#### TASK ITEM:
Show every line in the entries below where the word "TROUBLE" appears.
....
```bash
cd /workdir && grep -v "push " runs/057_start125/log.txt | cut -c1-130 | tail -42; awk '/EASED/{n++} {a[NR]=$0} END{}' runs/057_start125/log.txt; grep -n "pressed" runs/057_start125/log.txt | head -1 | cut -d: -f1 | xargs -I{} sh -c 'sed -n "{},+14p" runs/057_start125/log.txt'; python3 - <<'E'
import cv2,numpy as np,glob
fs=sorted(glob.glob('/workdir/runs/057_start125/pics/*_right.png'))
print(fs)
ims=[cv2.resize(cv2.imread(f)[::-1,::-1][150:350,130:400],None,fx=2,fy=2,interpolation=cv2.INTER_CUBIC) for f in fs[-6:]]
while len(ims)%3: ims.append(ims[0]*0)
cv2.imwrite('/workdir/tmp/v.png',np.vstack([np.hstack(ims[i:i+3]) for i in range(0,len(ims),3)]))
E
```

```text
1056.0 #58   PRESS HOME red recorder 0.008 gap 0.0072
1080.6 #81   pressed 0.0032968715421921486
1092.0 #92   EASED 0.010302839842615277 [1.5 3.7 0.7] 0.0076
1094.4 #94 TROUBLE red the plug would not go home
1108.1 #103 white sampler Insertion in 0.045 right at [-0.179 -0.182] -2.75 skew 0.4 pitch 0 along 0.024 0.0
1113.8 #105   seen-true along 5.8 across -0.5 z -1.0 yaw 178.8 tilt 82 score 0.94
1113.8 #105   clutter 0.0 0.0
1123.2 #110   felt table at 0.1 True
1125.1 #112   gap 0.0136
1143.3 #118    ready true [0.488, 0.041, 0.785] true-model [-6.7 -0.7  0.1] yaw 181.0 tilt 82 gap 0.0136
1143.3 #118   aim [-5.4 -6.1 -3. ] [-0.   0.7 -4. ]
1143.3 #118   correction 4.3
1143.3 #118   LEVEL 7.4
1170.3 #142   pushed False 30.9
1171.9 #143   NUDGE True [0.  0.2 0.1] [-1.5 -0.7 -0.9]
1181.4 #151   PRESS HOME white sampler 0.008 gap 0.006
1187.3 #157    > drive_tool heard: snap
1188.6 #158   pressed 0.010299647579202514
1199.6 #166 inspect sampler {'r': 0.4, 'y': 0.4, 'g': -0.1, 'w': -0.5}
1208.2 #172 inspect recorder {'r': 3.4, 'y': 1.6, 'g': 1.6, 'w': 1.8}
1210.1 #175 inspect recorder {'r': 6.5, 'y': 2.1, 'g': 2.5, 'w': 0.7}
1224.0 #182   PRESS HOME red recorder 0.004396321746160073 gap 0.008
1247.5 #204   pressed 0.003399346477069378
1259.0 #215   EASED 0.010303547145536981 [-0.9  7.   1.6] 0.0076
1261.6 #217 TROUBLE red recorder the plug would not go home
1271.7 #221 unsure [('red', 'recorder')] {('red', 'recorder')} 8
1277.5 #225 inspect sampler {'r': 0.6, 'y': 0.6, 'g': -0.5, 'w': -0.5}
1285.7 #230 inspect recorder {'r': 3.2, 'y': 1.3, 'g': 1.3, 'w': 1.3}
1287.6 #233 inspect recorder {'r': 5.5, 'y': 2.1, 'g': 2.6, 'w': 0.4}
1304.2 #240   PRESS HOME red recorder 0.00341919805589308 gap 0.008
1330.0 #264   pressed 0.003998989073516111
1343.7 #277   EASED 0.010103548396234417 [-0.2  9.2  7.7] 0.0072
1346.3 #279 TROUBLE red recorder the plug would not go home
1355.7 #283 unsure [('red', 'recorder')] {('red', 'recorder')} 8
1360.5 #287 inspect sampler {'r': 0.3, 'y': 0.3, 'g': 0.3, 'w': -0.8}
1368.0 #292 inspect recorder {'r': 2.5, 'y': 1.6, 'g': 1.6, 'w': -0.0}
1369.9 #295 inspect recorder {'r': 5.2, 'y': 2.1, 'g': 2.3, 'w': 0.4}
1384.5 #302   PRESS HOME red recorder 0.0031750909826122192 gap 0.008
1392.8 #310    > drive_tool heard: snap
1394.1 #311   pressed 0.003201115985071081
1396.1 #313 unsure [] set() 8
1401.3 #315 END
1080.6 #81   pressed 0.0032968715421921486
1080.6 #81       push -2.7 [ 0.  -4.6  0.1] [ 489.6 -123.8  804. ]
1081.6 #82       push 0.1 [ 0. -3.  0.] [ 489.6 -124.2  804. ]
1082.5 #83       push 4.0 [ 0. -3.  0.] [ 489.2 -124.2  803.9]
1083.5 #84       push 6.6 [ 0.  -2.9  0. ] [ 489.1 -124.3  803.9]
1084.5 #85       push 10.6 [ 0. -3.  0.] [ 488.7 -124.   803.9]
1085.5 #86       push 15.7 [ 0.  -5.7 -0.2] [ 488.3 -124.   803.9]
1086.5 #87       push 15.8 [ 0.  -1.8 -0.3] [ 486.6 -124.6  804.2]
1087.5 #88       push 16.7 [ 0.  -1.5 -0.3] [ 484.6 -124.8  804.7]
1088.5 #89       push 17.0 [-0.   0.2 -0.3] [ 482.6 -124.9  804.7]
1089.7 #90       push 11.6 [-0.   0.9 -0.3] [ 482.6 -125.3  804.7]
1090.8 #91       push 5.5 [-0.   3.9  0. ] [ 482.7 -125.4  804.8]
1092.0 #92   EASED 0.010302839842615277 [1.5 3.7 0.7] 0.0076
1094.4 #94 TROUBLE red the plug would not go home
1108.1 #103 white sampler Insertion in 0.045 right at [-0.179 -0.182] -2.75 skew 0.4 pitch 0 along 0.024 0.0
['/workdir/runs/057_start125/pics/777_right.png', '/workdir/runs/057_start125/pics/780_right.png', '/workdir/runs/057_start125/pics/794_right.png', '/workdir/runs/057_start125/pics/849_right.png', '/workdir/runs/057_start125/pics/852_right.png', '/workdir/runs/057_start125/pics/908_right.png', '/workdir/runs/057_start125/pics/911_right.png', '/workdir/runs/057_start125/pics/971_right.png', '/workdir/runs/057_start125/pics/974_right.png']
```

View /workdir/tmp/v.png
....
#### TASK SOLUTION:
1094.4 #94 TROUBLE red the plug would not go home
1261.6 #217 TROUBLE red recorder the plug would not go home
1346.3 #279 TROUBLE red recorder the plug would not go home
1094.4 #94 TROUBLE red the plug would not go home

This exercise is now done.